The ubiquitin-interacting surface on UBAb. (A) Overlay of a representative region of [¹H, ¹⁵N]-HSQC spectra of ¹⁵N-labeled cUBA alone (red) and at a molar ratio of 1:2 with unlabeled ubiquitin (blue). (B) Overlay of the [¹H, ¹⁵N]-HSQC spectra of ¹⁵N-labeled UBAb alone (red) and with ubiquitin at a molar ratio of 1:0.5 (blue). (C,D) Ribbon and side chain presentation (C) and surface display (D) of the surface of UBAb domain that interacts with ubiquitin. The broadened resonances are displayed in green (N6, D8, A9, K10, A12, G16, and A31), and the shifted ones are colored in yellow (L14, M15, and E22).

Figure 6.

Comparison of the electrostatic surfaces of cUBA (A) and UBAb (B). The orientation of both cUBA and UBAb is identical to that of panels C and D in Figure 4. The positive charges are shown in blue, and the negative charges are colored in red.

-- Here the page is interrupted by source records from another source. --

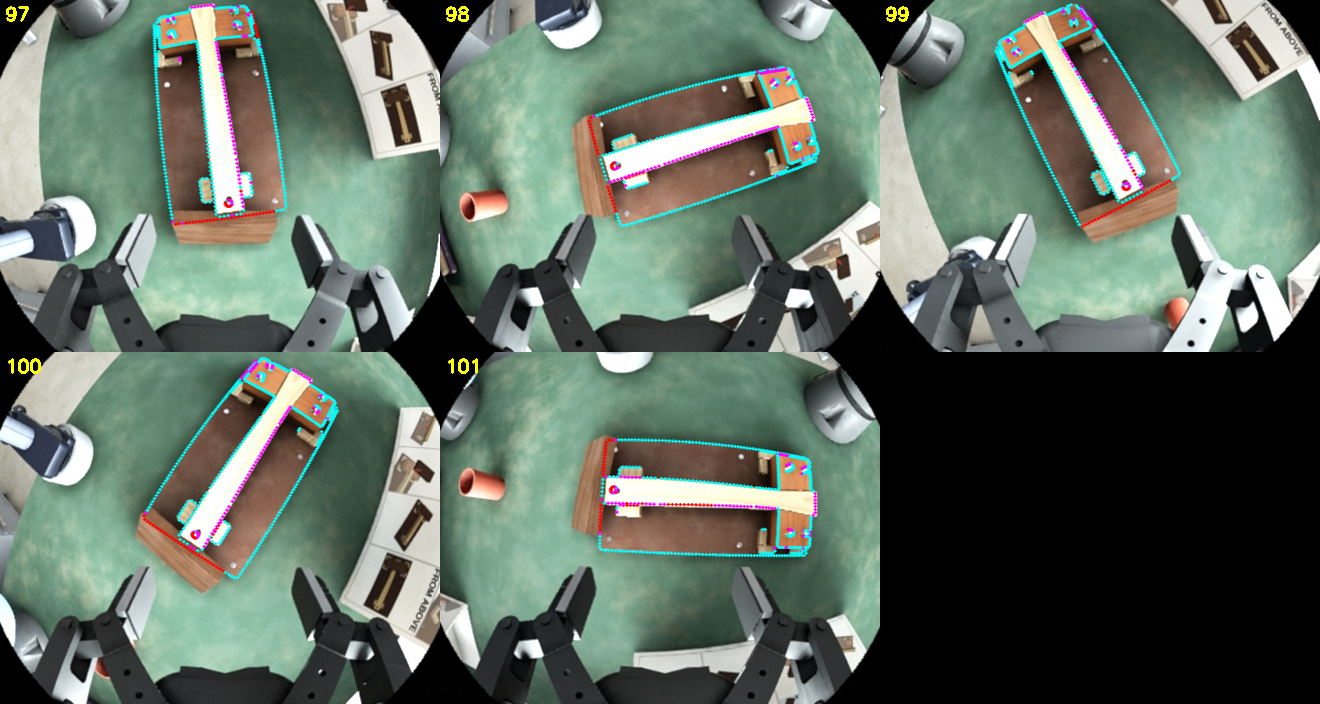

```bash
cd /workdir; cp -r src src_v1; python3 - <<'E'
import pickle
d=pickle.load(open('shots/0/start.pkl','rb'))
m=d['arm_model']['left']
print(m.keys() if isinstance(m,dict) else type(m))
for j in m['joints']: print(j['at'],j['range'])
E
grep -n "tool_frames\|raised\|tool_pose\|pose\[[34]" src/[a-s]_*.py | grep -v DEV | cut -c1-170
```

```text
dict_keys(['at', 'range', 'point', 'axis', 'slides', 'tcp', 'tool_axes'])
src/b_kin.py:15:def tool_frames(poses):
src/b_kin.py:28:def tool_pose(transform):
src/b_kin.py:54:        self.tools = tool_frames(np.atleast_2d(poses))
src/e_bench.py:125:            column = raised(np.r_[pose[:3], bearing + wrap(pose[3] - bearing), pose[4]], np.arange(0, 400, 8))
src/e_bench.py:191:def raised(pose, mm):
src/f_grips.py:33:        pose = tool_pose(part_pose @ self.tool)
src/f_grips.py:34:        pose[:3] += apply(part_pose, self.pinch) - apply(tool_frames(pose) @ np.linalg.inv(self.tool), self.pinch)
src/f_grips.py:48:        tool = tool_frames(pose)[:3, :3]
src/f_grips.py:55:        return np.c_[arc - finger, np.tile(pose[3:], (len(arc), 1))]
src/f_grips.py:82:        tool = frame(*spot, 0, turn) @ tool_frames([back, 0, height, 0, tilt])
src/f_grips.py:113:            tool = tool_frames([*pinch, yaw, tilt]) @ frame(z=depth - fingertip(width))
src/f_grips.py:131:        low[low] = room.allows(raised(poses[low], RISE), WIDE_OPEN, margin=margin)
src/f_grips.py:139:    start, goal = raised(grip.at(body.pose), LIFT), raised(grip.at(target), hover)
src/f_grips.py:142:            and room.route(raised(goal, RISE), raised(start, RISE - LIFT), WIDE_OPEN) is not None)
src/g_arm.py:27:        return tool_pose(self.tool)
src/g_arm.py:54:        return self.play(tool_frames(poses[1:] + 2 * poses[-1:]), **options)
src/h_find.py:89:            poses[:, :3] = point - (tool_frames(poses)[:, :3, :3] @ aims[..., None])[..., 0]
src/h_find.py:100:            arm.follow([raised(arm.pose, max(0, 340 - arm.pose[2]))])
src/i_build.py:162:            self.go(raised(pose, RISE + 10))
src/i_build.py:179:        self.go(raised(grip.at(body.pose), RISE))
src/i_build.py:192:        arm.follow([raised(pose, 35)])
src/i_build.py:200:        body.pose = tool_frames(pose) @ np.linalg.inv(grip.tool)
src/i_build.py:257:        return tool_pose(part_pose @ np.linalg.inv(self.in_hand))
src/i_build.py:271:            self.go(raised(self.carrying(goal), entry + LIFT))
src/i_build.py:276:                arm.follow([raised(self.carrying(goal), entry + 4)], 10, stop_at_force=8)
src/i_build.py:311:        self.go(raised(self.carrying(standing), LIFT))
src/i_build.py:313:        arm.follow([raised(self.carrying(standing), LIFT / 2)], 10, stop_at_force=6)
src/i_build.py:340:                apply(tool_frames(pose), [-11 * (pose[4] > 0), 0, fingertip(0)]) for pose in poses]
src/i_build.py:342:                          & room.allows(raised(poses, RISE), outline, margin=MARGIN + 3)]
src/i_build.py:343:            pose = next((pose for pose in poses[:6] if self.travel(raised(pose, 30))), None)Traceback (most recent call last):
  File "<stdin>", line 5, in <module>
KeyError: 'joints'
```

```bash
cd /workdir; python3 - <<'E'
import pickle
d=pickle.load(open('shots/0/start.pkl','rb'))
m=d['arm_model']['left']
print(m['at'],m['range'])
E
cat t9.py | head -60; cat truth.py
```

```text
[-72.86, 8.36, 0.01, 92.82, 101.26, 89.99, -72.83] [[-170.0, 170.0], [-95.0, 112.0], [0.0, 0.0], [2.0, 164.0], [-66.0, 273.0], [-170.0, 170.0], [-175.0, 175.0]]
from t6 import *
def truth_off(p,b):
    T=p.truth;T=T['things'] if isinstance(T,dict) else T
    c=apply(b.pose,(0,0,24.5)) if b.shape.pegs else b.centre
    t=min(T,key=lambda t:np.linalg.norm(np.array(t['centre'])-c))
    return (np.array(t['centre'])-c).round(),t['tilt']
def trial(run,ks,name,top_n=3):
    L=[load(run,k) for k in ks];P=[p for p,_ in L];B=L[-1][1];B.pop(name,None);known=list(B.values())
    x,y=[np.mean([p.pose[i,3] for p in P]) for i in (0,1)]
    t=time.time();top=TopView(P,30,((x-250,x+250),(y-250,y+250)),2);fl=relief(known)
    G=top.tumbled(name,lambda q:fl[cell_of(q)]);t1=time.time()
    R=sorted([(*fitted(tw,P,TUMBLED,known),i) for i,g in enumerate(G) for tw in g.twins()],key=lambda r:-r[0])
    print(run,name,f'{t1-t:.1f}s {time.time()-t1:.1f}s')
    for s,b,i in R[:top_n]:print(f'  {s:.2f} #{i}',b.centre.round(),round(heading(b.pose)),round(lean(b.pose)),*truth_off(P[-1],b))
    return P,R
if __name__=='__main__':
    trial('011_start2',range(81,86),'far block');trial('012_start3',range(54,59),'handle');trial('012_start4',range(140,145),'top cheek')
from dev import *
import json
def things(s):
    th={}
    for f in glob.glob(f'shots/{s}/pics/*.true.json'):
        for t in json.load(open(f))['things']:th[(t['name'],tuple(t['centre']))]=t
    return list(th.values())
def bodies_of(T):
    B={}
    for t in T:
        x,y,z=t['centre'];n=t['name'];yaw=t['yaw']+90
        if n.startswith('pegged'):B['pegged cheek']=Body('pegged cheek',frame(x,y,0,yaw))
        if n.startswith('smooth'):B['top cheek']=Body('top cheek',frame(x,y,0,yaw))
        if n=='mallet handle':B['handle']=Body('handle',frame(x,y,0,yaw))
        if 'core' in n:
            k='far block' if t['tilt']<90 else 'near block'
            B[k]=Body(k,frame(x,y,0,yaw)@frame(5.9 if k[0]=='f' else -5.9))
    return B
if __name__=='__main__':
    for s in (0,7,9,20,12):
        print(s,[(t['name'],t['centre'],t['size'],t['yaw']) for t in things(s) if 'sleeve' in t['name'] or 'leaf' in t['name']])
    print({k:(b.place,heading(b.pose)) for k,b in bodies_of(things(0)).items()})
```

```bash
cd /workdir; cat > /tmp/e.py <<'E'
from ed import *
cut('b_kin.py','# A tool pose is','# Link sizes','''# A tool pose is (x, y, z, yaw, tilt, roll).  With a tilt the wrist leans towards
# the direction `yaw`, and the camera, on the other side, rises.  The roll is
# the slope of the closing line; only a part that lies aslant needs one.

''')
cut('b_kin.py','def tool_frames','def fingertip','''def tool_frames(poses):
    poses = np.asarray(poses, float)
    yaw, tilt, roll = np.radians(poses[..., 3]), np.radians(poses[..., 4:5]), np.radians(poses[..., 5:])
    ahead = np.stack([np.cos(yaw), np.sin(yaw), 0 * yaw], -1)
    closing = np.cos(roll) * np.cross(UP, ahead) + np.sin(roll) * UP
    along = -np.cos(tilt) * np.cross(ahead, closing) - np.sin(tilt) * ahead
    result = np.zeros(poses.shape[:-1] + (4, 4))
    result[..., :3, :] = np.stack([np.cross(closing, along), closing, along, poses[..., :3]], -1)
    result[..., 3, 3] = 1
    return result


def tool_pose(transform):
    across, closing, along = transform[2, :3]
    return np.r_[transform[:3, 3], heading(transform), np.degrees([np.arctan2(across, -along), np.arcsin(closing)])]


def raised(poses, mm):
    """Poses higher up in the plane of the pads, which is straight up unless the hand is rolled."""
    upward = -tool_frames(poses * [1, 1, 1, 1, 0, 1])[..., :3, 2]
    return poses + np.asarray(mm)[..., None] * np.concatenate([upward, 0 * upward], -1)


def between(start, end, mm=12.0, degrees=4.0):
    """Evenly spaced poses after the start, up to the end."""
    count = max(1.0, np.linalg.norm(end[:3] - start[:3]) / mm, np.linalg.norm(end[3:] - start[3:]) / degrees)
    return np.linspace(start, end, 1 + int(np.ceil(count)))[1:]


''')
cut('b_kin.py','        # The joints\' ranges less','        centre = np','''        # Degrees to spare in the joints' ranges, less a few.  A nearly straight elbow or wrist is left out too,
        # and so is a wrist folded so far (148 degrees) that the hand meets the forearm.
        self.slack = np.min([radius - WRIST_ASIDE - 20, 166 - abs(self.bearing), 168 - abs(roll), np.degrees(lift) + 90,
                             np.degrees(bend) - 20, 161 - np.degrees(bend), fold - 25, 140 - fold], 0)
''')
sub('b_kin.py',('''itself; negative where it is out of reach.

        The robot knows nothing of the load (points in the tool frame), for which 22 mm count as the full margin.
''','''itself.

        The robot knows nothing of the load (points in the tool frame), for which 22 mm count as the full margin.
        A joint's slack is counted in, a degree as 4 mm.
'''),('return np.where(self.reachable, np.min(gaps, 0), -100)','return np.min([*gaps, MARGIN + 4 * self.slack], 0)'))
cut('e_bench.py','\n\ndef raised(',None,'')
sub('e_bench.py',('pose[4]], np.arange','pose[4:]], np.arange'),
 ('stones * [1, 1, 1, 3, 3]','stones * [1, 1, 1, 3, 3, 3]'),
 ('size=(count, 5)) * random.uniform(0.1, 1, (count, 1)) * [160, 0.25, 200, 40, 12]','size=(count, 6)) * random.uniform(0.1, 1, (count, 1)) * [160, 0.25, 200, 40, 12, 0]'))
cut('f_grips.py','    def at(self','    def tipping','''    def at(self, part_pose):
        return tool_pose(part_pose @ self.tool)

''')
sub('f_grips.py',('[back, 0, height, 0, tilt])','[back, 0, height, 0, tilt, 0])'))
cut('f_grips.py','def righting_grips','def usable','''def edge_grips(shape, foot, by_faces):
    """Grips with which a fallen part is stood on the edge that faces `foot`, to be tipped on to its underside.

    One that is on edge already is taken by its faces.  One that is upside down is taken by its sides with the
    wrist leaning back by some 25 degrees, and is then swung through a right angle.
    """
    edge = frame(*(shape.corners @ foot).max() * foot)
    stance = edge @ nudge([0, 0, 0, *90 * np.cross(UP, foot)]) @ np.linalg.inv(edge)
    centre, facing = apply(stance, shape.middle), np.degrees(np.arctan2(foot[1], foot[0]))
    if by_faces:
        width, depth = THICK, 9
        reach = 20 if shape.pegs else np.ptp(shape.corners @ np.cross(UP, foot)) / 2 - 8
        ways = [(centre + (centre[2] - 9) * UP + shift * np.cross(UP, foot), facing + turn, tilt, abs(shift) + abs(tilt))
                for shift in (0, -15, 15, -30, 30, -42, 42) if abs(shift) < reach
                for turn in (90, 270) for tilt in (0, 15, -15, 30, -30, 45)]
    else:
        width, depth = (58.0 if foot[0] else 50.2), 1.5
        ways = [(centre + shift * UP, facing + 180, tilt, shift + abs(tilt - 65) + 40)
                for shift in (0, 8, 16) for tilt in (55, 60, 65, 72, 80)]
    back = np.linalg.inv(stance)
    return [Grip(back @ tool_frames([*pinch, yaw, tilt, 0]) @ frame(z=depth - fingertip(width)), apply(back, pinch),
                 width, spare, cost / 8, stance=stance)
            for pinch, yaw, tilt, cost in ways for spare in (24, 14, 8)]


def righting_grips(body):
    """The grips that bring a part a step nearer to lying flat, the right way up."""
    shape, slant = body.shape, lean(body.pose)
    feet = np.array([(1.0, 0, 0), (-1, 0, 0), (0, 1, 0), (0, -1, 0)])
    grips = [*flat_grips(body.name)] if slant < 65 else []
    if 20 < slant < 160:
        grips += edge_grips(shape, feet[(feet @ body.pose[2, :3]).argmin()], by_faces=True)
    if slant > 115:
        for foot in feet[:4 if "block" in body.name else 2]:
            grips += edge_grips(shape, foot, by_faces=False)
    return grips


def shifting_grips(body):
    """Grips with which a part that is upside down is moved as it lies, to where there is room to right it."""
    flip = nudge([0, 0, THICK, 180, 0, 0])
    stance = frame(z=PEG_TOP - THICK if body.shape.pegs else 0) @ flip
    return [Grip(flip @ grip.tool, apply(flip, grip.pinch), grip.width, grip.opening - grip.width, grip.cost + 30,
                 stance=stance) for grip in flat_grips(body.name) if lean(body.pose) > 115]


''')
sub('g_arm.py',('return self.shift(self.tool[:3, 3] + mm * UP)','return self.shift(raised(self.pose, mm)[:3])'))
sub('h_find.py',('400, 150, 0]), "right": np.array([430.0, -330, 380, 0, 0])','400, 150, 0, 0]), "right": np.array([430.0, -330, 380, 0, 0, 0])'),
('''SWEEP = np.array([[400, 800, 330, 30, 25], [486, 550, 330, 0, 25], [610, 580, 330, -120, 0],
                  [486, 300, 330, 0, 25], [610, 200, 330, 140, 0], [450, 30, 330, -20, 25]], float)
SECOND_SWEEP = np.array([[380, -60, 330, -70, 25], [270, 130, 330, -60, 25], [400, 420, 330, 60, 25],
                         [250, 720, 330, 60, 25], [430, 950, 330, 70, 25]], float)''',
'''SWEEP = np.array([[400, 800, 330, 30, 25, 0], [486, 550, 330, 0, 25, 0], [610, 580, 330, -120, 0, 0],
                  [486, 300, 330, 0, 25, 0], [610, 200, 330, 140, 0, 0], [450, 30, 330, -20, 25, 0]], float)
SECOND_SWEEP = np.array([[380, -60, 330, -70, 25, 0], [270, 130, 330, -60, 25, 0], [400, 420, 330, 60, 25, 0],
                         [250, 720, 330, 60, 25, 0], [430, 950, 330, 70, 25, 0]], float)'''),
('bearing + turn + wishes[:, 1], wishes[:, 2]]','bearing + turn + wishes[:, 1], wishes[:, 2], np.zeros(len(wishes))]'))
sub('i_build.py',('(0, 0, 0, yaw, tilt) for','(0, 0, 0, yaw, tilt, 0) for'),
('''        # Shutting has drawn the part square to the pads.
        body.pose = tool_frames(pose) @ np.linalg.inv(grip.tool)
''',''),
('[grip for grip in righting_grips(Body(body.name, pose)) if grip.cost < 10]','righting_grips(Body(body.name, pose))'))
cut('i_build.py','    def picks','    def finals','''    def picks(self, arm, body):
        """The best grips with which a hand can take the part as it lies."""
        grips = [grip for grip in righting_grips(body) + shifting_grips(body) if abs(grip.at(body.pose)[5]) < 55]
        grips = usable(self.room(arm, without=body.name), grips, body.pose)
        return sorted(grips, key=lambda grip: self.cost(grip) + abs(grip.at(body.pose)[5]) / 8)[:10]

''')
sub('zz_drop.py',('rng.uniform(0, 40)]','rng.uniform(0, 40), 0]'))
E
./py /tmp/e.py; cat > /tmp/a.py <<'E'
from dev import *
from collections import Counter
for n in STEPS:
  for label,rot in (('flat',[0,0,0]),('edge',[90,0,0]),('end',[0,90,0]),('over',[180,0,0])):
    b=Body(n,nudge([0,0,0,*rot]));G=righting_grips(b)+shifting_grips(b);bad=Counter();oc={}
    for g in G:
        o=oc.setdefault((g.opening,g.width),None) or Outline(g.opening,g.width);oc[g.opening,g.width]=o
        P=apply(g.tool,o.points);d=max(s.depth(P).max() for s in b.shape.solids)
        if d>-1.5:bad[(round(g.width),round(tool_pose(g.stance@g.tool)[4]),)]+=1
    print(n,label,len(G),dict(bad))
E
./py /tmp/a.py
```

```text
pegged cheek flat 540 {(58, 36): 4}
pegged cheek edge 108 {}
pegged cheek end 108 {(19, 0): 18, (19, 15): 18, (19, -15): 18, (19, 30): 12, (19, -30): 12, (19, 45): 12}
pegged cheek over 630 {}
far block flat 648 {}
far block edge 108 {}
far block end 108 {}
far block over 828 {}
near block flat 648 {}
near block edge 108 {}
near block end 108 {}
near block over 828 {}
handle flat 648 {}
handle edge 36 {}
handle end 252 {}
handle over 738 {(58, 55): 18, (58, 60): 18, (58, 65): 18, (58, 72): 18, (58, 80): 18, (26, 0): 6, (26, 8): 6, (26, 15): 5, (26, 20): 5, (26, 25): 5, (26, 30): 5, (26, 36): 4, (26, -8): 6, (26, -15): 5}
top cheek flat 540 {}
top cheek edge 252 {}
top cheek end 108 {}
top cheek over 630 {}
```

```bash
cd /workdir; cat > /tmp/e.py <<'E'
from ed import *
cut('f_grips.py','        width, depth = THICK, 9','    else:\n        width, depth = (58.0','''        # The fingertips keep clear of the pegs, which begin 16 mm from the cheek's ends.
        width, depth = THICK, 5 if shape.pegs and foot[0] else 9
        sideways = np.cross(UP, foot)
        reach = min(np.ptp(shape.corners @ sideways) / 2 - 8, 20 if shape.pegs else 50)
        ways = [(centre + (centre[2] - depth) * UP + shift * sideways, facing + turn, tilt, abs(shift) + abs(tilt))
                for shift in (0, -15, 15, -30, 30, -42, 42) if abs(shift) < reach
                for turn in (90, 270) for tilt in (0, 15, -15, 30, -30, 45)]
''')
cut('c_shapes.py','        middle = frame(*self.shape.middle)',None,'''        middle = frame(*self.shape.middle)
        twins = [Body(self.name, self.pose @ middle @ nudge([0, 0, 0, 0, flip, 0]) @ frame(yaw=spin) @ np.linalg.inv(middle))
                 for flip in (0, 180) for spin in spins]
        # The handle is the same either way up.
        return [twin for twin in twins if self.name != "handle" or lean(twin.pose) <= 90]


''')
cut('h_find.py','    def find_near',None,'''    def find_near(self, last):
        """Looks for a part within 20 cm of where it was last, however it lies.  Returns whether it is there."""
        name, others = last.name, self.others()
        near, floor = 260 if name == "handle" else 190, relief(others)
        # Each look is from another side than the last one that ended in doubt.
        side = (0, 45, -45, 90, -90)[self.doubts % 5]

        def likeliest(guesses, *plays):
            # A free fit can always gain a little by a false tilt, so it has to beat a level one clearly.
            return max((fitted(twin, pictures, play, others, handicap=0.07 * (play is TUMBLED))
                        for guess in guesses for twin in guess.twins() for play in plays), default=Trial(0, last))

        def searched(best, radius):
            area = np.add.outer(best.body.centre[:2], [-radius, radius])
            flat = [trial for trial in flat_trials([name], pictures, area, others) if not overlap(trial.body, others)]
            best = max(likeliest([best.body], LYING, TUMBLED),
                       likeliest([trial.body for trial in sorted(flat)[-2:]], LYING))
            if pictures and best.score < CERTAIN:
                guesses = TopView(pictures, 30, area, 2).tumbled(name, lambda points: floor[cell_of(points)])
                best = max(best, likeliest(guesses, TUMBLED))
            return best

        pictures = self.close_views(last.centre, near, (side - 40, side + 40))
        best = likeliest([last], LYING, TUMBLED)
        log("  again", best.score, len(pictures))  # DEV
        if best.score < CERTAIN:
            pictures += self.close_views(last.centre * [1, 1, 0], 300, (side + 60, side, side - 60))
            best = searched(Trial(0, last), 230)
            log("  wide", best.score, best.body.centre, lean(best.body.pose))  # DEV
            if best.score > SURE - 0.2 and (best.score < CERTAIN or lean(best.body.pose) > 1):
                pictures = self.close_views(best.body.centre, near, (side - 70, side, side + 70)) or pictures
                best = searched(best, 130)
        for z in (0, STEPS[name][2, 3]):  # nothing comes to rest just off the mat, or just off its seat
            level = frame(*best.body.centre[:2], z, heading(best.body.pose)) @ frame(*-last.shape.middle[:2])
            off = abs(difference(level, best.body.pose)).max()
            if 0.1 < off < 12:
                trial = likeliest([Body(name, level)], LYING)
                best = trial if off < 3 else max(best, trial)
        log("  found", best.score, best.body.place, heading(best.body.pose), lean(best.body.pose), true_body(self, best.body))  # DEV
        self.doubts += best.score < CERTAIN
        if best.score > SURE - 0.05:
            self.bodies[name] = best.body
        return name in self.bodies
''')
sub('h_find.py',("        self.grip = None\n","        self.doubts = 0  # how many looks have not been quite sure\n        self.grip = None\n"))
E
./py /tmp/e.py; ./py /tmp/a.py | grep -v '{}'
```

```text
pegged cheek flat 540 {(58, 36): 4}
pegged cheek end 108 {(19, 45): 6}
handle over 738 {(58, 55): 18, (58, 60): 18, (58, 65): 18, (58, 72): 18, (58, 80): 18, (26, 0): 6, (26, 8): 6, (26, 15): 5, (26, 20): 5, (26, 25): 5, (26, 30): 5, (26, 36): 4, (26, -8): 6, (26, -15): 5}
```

The surface presentation shows that the Ub recognition surface on UBAb is predominately hydrophobic with positively charged edges while the corresponding surface on cUBA is something negatively charged in the center. The Ub recognition surface on UBAb and its counterpart on cUBA are highlighted by green parallelograms and labeled with amino acid residues. The dimeric interfaces (indicated by green circles) of cUBA (C) and UBAb (D) are rotated by ∼180° relative to those in A and B, respectively. Residues I30 and I41 that are involved in homodimerization are labeled. The PDB codes for the structures are 2JUJ for cUBA and 2JNH for UBAb. (E) Glutamic acid; (A) alanine; (I) isoleucine.

Figure 7.

Affinities of the UBA domains and their mutants for Ub. (A) Titration curves for the binding of wild-type cUBA and UBAb to Ub F45W. The relative fluorescence intensity change (ΔRFI) of the F45W mutant of Ub is plotted against the concentration of the UBA domains. (B) Titration curves for the binding of UBAb mutants to Ub F45W. (C) Titration curves for the binding of I30E/I41E mutant of UBAb and E12A/I30E/I41E of cUBA to Ub F45W. (D) Analytical gel filtration of UBAb and its I30E/I41E mutant. The I30E/I41E mutant of UBAb gives an elution volume larger than that of the wild type.